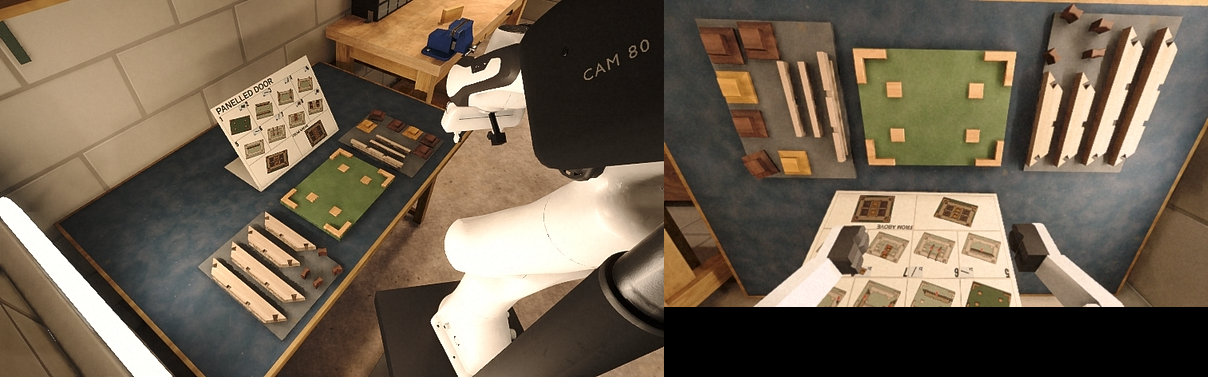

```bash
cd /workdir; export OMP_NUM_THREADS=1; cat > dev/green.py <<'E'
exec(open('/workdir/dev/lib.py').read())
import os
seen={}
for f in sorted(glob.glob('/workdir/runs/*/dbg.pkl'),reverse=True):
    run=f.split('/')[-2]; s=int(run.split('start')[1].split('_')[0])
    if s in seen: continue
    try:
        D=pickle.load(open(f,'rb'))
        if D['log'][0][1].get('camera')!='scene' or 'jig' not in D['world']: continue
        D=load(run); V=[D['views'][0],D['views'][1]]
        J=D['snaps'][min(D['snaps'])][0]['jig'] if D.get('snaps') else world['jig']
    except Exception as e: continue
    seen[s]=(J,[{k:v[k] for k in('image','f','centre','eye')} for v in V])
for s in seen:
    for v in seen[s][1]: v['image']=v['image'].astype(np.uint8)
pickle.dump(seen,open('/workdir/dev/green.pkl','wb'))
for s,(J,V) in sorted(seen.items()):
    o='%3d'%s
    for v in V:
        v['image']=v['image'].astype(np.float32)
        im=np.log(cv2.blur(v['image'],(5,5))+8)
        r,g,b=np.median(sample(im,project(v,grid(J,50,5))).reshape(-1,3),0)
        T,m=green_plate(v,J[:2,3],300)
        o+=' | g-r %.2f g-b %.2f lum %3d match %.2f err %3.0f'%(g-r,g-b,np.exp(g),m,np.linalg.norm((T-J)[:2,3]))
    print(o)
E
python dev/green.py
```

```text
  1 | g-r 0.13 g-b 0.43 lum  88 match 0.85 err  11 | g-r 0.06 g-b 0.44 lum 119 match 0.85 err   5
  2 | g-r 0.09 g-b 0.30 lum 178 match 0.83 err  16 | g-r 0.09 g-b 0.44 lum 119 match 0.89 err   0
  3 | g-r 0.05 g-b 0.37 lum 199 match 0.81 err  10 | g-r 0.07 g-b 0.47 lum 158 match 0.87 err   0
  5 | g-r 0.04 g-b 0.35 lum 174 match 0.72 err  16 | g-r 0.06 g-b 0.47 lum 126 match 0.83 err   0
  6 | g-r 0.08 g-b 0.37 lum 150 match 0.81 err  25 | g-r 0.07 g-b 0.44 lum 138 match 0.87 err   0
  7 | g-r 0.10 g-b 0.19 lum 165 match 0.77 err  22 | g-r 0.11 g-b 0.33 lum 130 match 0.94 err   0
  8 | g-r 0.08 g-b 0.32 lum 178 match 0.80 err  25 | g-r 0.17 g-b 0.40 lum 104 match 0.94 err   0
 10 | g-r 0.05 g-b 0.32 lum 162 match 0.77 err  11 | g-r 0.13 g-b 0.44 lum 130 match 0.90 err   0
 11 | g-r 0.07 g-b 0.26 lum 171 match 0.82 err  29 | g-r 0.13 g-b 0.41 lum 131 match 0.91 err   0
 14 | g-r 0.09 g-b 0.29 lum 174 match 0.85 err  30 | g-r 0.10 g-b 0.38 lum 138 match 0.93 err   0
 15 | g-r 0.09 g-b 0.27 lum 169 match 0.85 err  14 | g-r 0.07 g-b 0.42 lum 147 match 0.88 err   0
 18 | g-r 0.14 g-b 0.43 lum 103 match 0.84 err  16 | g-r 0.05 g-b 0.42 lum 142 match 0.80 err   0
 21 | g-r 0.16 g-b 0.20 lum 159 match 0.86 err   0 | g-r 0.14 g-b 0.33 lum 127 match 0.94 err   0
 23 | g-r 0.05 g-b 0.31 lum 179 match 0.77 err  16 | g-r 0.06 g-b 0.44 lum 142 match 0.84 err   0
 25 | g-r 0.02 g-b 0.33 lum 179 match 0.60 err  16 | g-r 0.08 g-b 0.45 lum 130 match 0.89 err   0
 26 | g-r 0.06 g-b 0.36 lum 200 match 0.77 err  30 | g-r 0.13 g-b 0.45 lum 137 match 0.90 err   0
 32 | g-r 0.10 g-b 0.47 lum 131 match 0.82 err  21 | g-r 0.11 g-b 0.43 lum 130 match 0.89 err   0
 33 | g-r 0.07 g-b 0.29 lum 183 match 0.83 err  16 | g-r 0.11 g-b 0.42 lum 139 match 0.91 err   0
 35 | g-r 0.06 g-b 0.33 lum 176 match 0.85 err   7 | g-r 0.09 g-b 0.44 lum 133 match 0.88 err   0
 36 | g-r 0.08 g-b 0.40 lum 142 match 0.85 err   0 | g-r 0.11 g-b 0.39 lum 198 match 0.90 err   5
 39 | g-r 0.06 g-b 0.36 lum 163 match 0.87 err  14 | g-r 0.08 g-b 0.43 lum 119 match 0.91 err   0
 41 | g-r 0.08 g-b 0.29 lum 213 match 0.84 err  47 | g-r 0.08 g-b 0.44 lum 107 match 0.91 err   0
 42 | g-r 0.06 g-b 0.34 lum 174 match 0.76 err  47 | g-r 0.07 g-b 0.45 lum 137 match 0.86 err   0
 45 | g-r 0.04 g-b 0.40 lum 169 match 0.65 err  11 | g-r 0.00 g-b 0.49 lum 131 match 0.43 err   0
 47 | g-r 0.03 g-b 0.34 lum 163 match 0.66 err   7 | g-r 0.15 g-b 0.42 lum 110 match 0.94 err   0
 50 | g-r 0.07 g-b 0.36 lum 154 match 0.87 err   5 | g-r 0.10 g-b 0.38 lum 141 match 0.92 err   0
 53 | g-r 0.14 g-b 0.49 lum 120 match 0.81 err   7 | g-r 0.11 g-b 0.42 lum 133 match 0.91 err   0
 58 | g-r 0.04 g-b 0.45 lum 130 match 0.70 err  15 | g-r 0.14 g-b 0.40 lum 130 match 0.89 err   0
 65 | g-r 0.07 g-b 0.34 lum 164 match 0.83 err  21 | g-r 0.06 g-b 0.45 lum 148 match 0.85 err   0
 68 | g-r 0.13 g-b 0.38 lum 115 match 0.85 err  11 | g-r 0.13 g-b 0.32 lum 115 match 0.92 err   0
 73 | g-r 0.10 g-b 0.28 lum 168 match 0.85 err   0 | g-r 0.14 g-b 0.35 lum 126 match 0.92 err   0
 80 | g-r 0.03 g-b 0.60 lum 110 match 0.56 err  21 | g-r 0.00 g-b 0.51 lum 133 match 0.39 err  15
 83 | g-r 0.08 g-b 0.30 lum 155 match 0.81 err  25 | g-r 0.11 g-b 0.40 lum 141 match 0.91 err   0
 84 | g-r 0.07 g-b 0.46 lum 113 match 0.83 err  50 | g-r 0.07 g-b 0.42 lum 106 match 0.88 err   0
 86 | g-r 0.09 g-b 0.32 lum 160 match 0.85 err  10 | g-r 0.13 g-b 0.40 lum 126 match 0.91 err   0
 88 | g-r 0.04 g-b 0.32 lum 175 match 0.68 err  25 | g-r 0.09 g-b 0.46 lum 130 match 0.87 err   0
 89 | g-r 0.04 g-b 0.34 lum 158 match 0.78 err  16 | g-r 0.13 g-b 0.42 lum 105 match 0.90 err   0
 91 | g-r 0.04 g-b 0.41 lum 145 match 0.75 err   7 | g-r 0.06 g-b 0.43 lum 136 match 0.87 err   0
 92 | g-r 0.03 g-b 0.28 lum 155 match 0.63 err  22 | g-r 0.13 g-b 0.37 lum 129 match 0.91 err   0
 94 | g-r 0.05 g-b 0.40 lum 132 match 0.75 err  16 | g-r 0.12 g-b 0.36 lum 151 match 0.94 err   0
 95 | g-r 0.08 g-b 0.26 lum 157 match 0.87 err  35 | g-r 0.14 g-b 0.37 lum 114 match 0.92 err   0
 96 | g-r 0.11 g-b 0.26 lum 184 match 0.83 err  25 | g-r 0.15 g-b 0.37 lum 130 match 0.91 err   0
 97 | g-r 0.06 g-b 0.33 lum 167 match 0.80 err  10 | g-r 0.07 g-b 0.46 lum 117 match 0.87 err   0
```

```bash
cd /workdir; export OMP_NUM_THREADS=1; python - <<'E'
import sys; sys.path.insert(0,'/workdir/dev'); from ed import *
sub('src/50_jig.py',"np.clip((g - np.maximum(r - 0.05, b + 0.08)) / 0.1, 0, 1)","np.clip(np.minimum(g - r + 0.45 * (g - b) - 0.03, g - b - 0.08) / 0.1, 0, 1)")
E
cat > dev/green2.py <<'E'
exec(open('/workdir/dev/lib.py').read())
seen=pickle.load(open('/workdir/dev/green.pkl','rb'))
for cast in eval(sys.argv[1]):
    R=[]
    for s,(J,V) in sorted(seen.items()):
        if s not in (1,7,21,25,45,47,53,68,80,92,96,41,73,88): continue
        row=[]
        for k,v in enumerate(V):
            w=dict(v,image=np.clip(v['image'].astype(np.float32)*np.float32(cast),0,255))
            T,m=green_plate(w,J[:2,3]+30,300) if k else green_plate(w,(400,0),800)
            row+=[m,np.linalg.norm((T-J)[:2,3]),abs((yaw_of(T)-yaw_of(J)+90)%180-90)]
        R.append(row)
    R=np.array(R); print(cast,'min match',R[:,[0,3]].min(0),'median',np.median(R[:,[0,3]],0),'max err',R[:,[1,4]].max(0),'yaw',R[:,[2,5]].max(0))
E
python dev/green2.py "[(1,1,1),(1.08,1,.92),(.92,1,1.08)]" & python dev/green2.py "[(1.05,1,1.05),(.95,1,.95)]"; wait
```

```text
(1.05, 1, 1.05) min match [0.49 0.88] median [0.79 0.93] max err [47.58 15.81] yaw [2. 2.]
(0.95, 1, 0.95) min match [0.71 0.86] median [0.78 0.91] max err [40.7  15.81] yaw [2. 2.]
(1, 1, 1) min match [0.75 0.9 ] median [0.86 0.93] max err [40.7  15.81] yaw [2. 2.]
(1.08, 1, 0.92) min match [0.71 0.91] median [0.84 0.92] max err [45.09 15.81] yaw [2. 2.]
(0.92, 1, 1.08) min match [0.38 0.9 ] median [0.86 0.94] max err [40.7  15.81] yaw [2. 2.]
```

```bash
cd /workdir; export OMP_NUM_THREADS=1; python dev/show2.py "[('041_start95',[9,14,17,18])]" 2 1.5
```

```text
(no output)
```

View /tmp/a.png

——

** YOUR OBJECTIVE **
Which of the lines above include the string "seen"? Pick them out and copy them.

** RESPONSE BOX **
seen={}
    if s in seen: continue
    seen[s]=(J,[{k:v[k] for k in('image','f','centre','eye')} for v in V])
for s in seen:
    for v in seen[s][1]: v['image']=v['image'].astype(np.uint8)
pickle.dump(seen,open('/workdir/dev/green.pkl','wb'))
for s,(J,V) in sorted(seen.items()):
seen=pickle.load(open('/workdir/dev/green.pkl','rb'))
    for s,(J,V) in sorted(seen.items()):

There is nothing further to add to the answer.